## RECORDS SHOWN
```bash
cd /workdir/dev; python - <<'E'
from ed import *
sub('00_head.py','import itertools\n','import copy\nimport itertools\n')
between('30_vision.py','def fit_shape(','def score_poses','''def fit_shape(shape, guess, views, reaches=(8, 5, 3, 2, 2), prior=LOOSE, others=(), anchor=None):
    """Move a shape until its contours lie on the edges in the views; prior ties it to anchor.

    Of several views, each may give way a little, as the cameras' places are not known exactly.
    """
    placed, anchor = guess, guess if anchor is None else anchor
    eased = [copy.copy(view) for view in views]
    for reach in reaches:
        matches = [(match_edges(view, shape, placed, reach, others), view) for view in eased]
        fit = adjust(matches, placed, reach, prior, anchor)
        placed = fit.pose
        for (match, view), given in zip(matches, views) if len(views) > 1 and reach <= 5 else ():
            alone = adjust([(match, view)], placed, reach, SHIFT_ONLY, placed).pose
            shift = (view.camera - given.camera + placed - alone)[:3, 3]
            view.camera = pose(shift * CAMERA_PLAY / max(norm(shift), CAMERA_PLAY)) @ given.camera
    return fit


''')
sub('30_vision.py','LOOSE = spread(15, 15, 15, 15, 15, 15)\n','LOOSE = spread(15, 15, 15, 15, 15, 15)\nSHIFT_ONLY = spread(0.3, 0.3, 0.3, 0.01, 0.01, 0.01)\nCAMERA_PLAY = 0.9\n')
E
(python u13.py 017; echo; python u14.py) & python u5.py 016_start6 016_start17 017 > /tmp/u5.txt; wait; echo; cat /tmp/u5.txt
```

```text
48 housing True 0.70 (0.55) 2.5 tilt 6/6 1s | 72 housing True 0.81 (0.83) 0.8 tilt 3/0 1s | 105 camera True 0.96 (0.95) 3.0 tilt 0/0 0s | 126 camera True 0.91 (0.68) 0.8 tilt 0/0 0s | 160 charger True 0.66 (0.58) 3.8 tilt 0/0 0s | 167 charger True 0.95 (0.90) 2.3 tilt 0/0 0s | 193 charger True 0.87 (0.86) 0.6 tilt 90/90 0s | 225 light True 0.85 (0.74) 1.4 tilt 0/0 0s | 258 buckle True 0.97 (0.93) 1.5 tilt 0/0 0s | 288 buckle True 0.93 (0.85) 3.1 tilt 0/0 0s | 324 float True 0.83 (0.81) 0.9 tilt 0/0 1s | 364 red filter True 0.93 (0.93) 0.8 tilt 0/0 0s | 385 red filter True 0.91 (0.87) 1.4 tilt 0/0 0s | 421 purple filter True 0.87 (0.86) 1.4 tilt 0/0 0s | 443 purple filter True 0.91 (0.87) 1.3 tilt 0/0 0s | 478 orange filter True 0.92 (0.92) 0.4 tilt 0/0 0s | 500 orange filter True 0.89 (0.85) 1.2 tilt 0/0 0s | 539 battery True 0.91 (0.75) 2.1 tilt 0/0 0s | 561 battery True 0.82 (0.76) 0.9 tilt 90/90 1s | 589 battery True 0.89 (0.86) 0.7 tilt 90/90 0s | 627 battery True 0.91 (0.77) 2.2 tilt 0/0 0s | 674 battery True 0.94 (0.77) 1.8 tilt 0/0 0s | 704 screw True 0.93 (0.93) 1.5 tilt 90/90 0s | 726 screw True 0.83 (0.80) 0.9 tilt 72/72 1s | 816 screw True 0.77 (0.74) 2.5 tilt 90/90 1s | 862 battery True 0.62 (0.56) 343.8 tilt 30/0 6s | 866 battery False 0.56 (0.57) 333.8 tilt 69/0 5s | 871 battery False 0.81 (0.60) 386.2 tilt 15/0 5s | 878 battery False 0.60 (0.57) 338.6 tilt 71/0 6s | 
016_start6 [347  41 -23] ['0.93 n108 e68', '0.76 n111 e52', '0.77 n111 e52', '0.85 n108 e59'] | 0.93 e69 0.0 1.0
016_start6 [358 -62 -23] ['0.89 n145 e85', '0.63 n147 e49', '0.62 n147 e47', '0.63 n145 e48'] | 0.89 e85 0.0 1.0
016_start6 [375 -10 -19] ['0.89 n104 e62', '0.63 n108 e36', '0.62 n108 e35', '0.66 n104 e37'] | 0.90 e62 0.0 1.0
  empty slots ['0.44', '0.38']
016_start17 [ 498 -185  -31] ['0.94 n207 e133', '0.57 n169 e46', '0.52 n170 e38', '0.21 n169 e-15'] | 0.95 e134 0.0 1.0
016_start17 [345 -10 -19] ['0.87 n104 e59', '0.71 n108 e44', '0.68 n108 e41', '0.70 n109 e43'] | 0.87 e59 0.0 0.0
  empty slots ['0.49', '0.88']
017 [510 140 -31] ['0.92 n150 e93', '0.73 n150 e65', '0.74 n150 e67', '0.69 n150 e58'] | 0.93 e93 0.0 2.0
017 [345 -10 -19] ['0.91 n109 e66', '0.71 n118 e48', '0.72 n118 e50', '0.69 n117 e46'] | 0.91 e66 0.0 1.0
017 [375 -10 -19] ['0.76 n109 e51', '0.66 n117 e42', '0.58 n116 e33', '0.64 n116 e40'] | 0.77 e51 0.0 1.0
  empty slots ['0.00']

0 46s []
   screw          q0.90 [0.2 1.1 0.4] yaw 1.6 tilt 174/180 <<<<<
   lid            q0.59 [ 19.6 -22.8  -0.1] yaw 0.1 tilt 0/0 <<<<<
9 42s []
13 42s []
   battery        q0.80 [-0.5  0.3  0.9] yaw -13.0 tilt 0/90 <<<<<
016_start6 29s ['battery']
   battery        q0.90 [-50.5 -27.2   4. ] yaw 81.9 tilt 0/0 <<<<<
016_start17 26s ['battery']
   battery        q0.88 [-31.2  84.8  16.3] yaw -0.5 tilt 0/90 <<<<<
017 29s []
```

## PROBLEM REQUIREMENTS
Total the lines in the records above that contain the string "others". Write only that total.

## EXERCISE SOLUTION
2